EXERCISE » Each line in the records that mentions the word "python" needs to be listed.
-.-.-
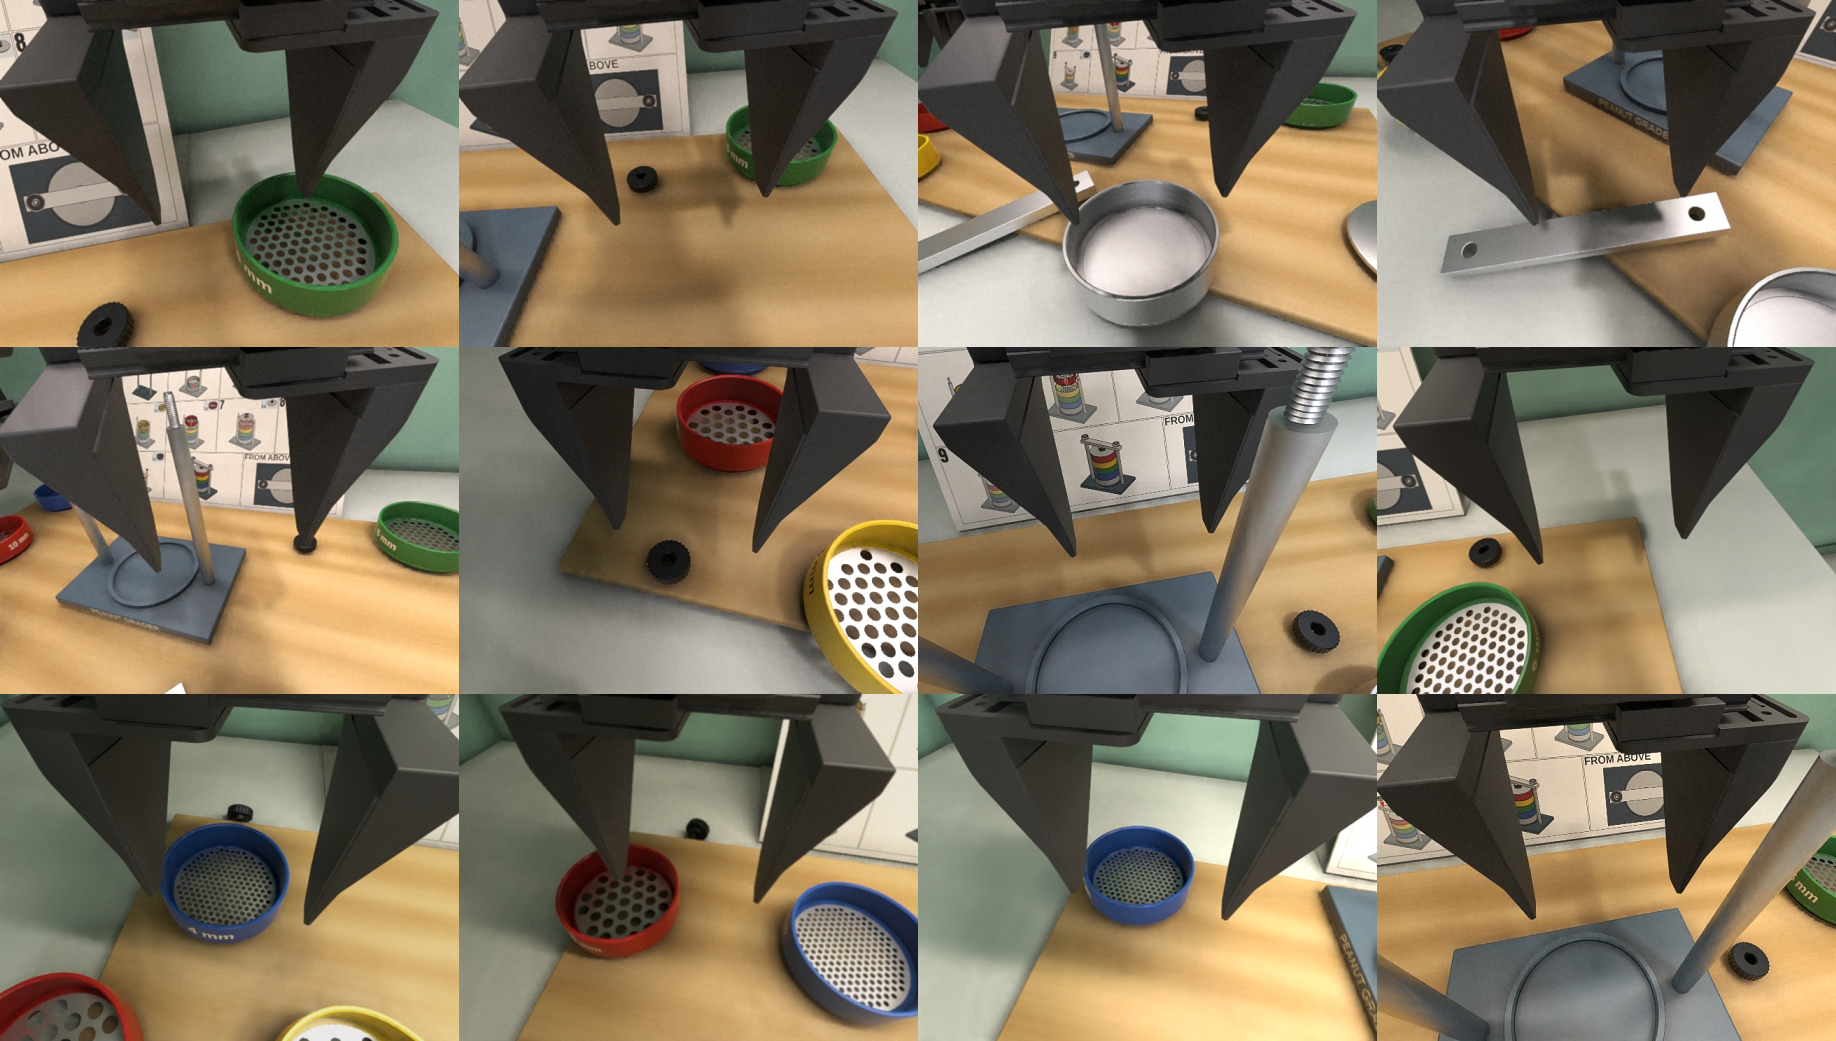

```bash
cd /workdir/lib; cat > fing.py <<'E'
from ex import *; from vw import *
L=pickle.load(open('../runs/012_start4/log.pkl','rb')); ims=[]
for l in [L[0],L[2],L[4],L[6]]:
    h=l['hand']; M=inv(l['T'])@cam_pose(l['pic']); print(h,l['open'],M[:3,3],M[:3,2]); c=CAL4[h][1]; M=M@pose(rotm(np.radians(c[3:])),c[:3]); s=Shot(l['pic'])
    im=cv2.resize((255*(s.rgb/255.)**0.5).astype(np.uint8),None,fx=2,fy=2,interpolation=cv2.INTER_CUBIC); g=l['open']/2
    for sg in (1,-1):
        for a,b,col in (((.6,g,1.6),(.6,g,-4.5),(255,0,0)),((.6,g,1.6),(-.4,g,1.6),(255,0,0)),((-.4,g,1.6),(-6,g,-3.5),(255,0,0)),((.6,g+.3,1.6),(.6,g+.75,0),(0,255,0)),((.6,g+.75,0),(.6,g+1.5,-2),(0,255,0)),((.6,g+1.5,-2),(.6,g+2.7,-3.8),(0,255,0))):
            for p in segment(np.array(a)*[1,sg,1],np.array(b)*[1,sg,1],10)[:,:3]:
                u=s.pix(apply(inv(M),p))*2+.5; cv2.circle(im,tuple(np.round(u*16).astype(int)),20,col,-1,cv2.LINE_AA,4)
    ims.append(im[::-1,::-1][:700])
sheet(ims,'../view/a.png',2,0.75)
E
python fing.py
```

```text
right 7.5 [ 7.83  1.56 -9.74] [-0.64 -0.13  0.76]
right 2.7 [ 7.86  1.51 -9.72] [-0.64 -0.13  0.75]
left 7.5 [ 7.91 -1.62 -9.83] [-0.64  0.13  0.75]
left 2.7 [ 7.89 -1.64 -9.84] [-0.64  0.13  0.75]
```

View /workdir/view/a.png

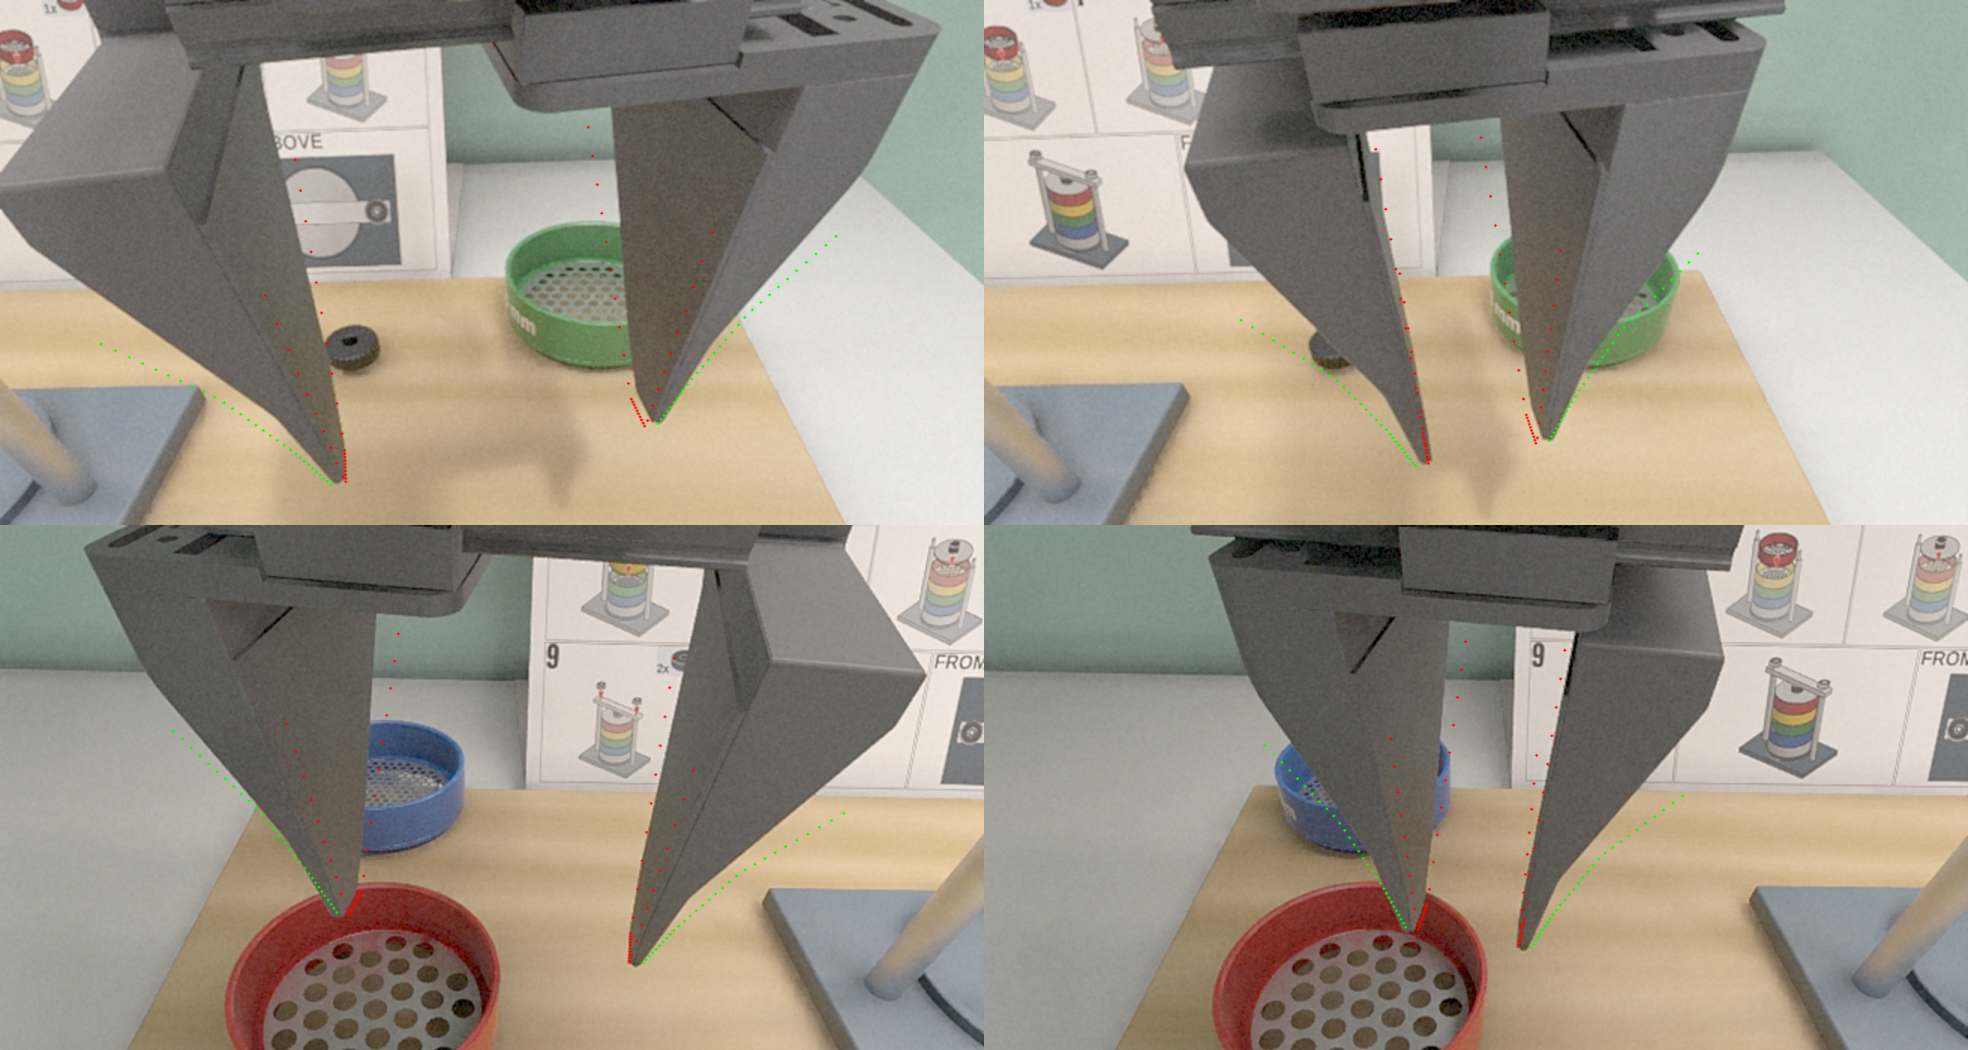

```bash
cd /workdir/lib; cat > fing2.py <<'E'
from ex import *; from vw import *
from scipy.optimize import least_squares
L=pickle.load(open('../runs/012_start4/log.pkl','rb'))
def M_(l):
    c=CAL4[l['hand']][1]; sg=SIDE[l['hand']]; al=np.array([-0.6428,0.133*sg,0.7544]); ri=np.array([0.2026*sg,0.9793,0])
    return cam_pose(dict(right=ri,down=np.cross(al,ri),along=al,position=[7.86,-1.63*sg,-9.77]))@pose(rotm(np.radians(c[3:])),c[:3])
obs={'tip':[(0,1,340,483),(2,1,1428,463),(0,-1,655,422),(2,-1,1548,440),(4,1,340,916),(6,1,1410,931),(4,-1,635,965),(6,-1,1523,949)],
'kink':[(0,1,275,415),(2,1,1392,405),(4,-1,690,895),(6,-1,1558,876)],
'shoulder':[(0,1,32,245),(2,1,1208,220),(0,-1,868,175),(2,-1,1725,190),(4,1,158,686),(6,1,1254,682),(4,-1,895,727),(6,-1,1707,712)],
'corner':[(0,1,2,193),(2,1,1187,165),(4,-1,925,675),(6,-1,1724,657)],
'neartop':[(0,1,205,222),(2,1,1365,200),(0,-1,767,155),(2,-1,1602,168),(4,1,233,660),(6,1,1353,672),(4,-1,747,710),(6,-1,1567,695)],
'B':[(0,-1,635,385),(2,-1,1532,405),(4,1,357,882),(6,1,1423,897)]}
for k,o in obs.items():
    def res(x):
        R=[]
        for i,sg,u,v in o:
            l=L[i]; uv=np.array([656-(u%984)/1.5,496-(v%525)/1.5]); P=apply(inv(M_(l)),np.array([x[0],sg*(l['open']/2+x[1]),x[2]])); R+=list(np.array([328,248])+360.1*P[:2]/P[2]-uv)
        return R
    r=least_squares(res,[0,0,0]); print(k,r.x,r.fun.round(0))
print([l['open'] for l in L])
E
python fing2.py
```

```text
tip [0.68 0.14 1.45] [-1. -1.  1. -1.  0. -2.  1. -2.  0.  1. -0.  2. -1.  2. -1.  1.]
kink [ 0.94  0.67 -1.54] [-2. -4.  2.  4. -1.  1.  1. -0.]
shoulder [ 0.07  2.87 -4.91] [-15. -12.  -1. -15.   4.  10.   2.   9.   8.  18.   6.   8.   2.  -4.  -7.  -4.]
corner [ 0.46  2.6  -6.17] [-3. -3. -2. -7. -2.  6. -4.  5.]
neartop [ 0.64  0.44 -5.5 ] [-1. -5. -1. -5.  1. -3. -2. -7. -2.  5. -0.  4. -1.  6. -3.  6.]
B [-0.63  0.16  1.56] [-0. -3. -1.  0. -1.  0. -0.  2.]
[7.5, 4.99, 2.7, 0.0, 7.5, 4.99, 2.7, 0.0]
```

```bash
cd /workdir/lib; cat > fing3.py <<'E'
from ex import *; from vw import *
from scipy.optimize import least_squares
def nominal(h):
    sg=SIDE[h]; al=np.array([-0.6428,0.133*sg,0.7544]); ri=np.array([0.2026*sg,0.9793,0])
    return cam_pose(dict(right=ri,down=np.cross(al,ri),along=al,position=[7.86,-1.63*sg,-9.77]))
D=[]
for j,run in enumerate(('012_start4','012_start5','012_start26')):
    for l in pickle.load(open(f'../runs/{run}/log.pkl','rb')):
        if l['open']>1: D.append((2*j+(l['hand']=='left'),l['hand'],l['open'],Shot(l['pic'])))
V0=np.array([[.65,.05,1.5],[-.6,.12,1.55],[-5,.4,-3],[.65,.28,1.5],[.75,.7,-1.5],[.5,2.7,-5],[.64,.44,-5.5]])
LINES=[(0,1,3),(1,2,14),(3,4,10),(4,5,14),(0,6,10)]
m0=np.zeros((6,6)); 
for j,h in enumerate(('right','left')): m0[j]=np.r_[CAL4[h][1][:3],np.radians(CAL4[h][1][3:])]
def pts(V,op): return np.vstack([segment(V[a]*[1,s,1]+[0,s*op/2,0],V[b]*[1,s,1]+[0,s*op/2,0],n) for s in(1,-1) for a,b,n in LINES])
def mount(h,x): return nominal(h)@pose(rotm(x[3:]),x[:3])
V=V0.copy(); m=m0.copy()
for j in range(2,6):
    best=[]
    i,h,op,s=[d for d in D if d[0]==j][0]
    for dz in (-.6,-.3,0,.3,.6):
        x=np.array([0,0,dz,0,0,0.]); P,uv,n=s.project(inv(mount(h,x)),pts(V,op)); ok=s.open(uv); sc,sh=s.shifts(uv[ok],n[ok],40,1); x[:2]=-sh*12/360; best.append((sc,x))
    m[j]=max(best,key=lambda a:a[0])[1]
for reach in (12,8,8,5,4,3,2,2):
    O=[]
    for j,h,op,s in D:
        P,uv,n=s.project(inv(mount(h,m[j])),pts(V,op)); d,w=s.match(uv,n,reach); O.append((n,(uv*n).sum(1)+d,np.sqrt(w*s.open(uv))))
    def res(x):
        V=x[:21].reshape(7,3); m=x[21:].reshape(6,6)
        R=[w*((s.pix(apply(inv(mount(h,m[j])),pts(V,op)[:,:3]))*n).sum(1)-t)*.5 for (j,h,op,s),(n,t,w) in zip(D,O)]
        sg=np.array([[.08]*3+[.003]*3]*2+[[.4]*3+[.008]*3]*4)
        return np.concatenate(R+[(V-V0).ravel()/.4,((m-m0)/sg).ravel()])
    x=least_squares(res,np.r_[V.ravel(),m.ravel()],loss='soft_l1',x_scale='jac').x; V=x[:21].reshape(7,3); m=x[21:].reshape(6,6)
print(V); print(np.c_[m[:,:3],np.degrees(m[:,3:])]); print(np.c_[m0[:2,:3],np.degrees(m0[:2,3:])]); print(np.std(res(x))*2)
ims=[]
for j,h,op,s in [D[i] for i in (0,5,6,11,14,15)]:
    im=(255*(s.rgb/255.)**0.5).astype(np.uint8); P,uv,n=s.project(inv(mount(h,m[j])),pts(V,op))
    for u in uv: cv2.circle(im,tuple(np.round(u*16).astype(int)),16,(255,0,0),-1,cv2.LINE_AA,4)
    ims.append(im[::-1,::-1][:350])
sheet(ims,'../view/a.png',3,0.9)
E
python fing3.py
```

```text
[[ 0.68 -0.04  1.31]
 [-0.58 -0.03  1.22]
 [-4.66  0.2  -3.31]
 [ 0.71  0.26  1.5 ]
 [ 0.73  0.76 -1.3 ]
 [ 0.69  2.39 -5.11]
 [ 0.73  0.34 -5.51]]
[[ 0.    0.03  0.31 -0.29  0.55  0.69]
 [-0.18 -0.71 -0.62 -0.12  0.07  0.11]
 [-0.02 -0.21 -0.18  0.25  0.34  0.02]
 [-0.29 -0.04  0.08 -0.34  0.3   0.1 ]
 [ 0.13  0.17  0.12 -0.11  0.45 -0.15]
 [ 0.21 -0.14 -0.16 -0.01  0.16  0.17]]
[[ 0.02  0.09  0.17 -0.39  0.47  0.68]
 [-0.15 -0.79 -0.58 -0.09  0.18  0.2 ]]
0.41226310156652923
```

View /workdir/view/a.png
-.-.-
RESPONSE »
python fing.py
python fing2.py
python fing3.py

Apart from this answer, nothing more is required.